Roland Heiler: Unsere Muttergesellschaft Porsche macht vor, wie man beides perfekt verbinden kann. Ich finde es wirklich fantastisch, dass Porsche das Thema Elektromobilität so vorantreibt. Ich fahre selbst einen Porsche Taycan.

Tristan Horx: Ich bin auch schon immer mit Hybrid- oder Elektroantrieb unterwegs. Ich bin mal mit meinem Elektroauto sehr flott an jemandem vorbeigefahren. Der hat mich beleidigt, weil ich ausgerechnet mit einem Elektroauto schneller war als er. In diesem Moment wusste ich, dass das Rennen um die nächste Technologie längst gelaufen ist. Ich sehe das Thema Elektromobilität aber nicht einseitig. Am Ende haben wir alle Spaß an Geschwindigkeit und Beschleunigung. Das ist ein Teil der Fahr-Experience.

Roland Heiler: Ich finde, es kommt immer auf die Balance an. Meine Frau und ich haben zum Beispiel unseren Fleischkonsum reduziert. Das fällt uns gar nicht schwer, und wir tragen etwas Positives zum Klimawandel bei. Das betrifft auch das Thema Reisen: Neuerdings unterhält man sich in Business-Meetings über große Distanzen hinweg, ohne dafür ins Flugzeug zu steigen. Ich will aber weiterhin mit meinem Oldtimer fahren. Da ist die Dosis für mich vertretbar. Ich wäre traurig, wenn die historischen Fahrzeuge verschwinden. Sie sind für mich eine kulturelle Bereicherung.

„Unsere Uhren werden über Generationen vererbt. Als der Chronograph 1 im Jahr 1972 rauskam, habe ich als Schüler davon geträumt.“

Roland HEILER

Tristan Horx: Das Herausfordernde an der Zukunft ist ja, dass sie in diesen Widersprüchen entsteht. Zu jedem Trend entsteht ein Gegentrend. Die Kunst liegt darin, mit diesen Gegensätzen umzugehen.

Roland Heiler: Die Gegensätze sind ein großer Teil unserer Arbeit. Wir kommen mit vielen Kunden aus verschiedenen Kulturkreisen in Berührung.
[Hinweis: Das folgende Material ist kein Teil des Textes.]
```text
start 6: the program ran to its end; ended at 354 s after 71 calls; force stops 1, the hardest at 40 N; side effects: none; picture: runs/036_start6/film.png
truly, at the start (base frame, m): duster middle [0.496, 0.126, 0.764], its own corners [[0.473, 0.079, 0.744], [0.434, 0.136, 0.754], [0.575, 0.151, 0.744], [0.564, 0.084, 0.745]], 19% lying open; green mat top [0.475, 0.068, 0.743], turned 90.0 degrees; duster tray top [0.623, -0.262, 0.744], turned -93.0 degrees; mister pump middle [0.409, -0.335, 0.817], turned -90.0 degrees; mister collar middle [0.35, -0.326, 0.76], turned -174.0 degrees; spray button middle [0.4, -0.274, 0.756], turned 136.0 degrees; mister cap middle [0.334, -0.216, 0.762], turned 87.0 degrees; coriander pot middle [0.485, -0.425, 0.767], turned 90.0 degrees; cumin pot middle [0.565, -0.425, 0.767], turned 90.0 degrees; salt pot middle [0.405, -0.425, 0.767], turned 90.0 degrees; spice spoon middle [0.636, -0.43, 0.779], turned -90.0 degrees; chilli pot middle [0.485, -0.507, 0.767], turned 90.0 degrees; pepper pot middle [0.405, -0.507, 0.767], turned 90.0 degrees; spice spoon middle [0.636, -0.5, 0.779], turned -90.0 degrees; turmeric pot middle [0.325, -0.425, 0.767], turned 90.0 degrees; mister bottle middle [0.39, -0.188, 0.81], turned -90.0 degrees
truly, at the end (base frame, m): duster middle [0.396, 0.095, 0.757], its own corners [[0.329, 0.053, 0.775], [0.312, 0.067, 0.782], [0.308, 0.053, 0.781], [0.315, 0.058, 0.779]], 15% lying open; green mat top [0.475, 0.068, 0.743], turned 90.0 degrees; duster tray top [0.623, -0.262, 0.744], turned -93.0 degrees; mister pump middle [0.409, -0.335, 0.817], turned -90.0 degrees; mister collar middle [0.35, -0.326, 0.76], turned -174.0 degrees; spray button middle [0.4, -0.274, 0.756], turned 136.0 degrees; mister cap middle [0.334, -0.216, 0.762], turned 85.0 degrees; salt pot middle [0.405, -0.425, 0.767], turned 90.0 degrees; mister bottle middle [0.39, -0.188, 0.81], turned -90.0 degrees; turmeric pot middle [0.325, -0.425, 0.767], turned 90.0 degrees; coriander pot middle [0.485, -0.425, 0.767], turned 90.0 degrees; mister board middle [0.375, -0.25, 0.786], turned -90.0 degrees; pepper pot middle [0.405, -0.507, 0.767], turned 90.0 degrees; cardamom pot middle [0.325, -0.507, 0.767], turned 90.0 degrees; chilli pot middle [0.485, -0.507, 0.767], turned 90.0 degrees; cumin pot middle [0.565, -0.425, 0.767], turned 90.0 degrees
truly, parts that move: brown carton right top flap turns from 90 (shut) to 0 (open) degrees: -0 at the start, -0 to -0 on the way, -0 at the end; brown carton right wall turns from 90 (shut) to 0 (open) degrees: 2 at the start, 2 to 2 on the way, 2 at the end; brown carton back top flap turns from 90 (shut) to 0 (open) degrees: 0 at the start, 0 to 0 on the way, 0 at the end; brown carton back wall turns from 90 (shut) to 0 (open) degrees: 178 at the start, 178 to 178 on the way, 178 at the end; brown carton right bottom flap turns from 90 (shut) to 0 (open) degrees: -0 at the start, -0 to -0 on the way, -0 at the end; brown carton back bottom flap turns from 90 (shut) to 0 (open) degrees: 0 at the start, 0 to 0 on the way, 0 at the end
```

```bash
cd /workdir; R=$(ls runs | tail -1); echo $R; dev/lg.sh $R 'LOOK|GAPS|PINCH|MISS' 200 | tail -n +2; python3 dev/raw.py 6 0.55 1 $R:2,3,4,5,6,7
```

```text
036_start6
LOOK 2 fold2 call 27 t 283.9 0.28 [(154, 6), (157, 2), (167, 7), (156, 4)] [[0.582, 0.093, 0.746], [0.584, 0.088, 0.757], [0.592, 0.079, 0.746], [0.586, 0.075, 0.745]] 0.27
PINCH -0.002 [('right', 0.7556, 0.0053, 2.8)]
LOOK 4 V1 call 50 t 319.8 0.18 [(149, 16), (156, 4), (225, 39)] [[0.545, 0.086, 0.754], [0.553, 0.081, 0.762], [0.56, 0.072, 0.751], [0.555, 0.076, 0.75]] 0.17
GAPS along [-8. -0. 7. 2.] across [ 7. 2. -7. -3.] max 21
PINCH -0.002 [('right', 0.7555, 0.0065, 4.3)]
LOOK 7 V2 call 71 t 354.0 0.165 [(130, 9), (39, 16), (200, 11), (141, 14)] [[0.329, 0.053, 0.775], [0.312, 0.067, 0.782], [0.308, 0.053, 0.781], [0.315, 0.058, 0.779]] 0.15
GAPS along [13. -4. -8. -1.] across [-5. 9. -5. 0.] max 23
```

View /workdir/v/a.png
Uns beschäftigen zahlreiche Zukunftsthemen. In Sachen Nachhaltigkeit haben wir ein Stück weit Glück. Weil wir Produkte entwickeln, die man nicht wegwirft, sondern die Lebensbegleiter sind. Das war immer in unserer DNA verankert. Es ist toll zu sehen, dass zum Beispiel Wasserkocher, Toaster und Co. aus unserer Frühstücksserie für Siemens aus dem Jahr 1995 heute zum gleichen Preis gehandelt werden wie damals.

Tristan Horx: Witzig, ich hatte mit acht oder neun Jahren einen silbernen Aluminium- Schlitten von Porsche Design. Der steht jetzt noch bei mir im Keller. Während des Lockdowns haben viele ausgemistet, dabei hat man gemerkt: Jetzt ist Qualität statt Quantität gefragt. Es geht um Dinge, die man lange besitzt und die nicht ständig ausgetauscht werden. Es wird aber zuerst noch eine Phase kommen, in der wir viel konsumieren, um alles zuletzt Verpasste nachzuholen.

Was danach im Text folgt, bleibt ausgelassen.